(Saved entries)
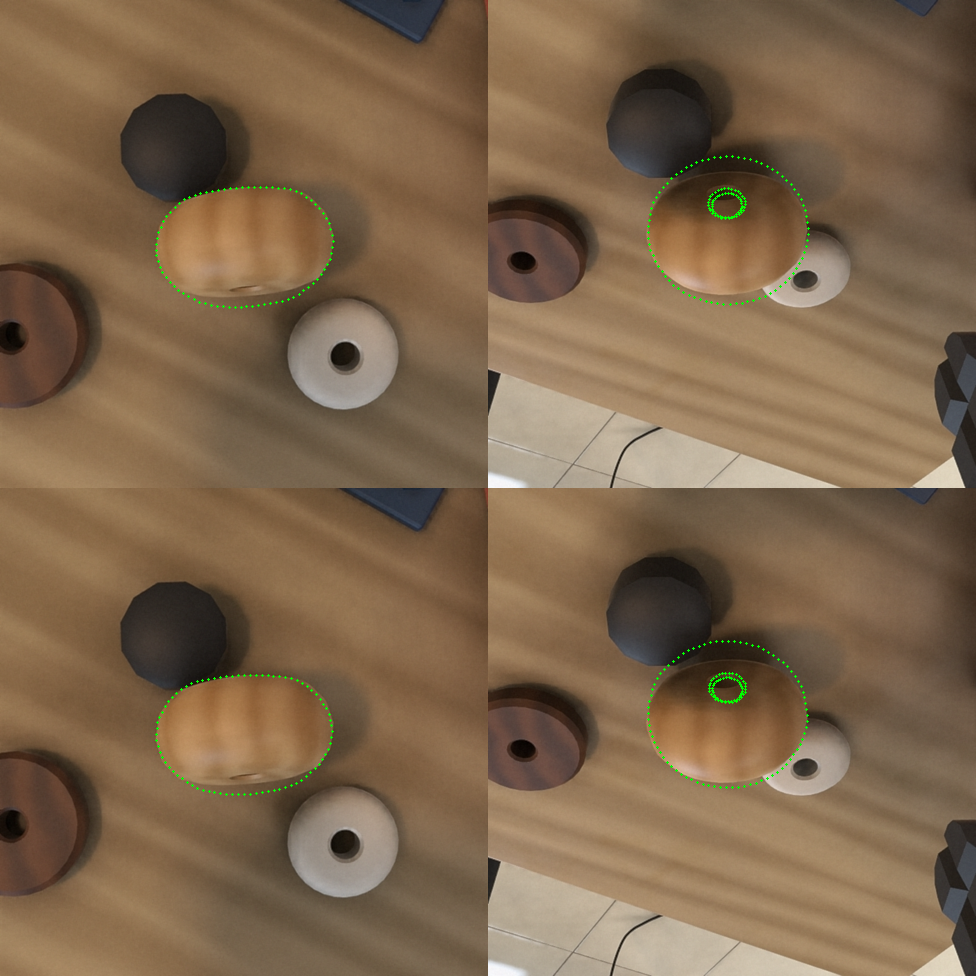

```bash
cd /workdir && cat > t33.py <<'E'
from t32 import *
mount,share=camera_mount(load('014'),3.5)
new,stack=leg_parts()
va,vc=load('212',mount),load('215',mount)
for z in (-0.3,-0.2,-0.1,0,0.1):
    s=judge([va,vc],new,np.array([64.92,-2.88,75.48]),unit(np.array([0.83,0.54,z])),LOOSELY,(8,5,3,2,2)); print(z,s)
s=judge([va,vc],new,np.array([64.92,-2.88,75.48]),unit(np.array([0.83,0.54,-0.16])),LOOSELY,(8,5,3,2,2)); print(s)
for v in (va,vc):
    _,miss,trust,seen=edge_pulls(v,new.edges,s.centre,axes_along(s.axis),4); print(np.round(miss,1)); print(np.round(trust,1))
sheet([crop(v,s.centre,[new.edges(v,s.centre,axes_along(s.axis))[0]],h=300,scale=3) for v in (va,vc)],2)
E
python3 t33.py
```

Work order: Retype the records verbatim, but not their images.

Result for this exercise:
```bash
cd /workdir && cat > t33.py <<'E'
from t32 import *
mount,share=camera_mount(load('014'),3.5)
new,stack=leg_parts()
va,vc=load('212',mount),load('215',mount)
for z in (-0.3,-0.2,-0.1,0,0.1):
    s=judge([va,vc],new,np.array([64.92,-2.88,75.48]),unit(np.array([0.83,0.54,z])),LOOSELY,(8,5,3,2,2)); print(z,s)
s=judge([va,vc],new,np.array([64.92,-2.88,75.48]),unit(np.array([0.83,0.54,-0.16])),LOOSELY,(8,5,3,2,2)); print(s)
for v in (va,vc):
    _,miss,trust,seen=edge_pulls(v,new.edges,s.centre,axes_along(s.axis),4); print(np.round(miss,1)); print(np.round(trust,1))
sheet([crop(v,s.centre,[new.edges(v,s.centre,axes_along(s.axis))[0]],h=300,scale=3) for v in (va,vc)],2)
E
python3 t33.py
```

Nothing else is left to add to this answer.